In the plaintiffs’ opening arguments Monday, attorney Monica Connell said LaPierre drew millions of dollars away from the NRA to spend on “lavish perks” for himself, including personal use of private jets, expensive meals, travel consultants, private security and trips to the Bahamas for him and his family.

LaPierre, 74, has led the NRA for more than 30 years as the organization’s executive vice president. He announced Friday that he would resign from the group at the end of the month.

The other defendants, including the NRA itself, violated nonprofit laws and internal policies as they enriched themselves, the lawsuit alleges, saying it contributed to the NRA’s loss of more than $64 million in three years.

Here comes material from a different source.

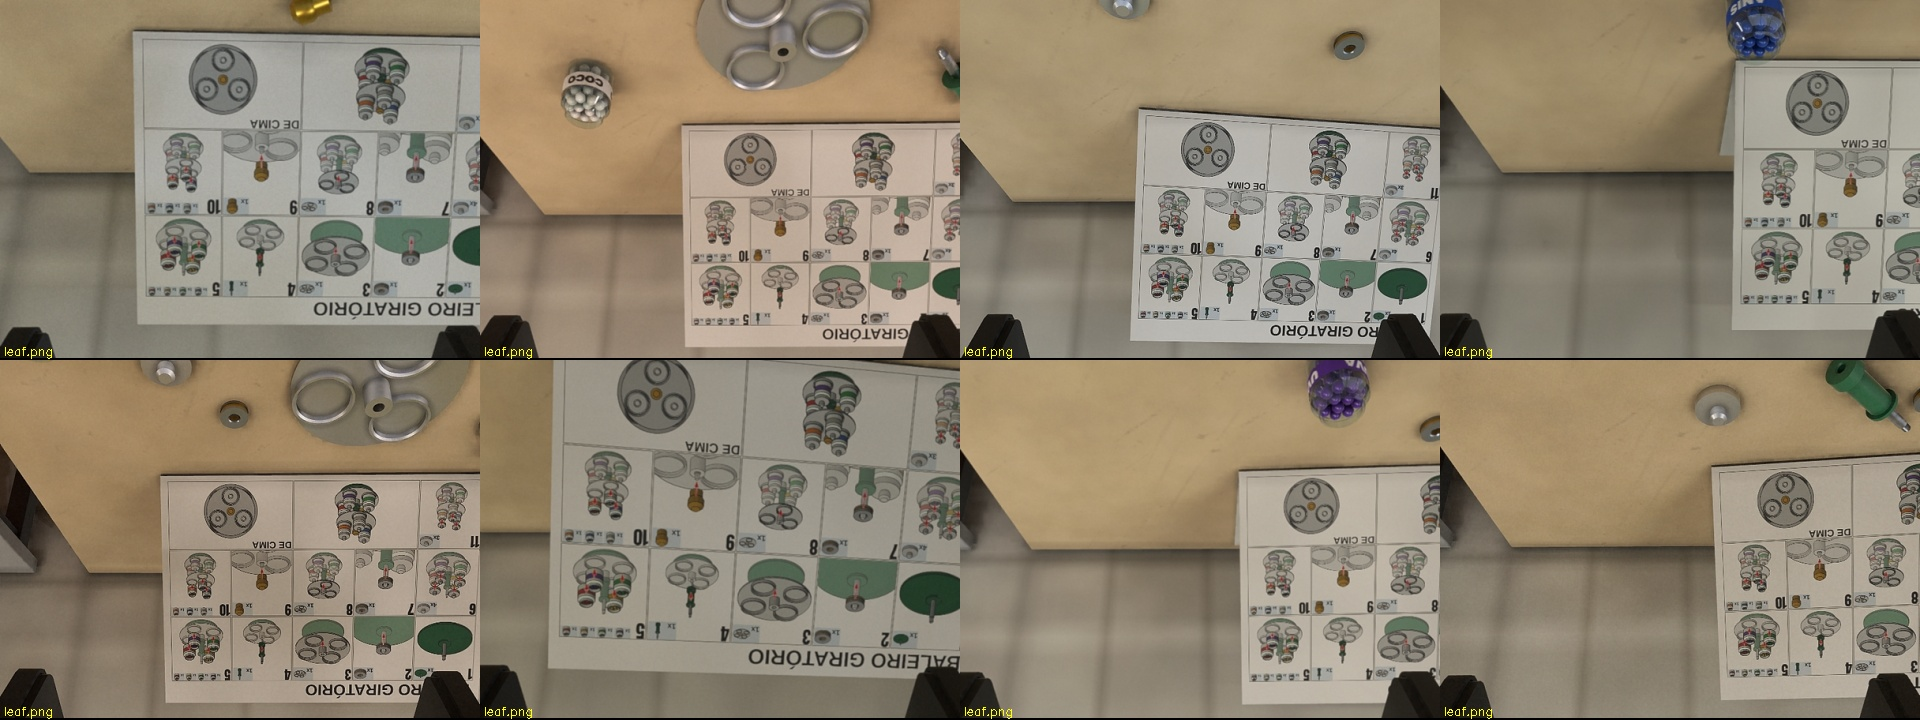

They are Wilson “Woody” Phillips, a former NRA treasurer and chief financial officer, and John Frazer, corporate secretary and general counsel.

On Tuesday, an attorney for each individual defendant and a separate one for the NRA took turns addressing the 12-member jury.

LaPierre’s attorney, P. Kent Correll, urged the jurors to set aside any misconceptions that they may have about the longtime NRA chief and said the plaintiffs want to “paint him as a person that’s not him.”

Correll said LaPierre served his job “well and honorably and honestly” for decades “until his health made it impossible for him to continue.”

Phillips’ attorney, Seth Farber, said the 75-year-old never used his position to “line his own pocket” or conceal information from the NRA’s board of directors. Farber said that his client did not do his job perfectly, but that he “never intentionally did anything to harm the NRA.”

Frazer’s attorney, William Fleming, said his client has “done nothing but show up for his job,” which he said Frazer did “selflessly.”

Frazer is accused of submitting false statements. He is the only individual defendant who still works for the NRA and risks losing a job he has held for about 30 years and “every penny that he’s ever made at the NRA,” Fleming said.

“It’s been a career and a life for him,” Fleming said.

Joshua Powell, a former chief of staff and executive director of general operations, was also a defendant. But he reached a $100,000 settlement with the attorney general’s office Friday and admitted to the allegations brought forth in the lawsuit, including the misuse of NRA funds, James confirmed Saturday.

Connell accused the NRA of flouting nonprofit laws and evading oversight for decades. “This case is about corruption,” she said Monday. “It’s about breaches of trust and power.”

The NRA’s defense team rejected the vast majority of the attorney general’s claims but said Tuesday that it agrees that there were “some past violations” and failure to follow the board’s policies. Those violations were concealed from and unapproved by the NRA board, Rogers said. 

Rogers said that numerous wrongdoers were fired or have left the NRA, and that LaPierre has repaid the NRA’s money “with interest.”

The attorney general’s office did not immediately comment in response to the defense’s opening remarks.

The jury, sworn in Monday afternoon, is expected to hear testimony over the next six weeks from roughly 120 witnesses. Six of them will deliberate, while the others will serve as alternates.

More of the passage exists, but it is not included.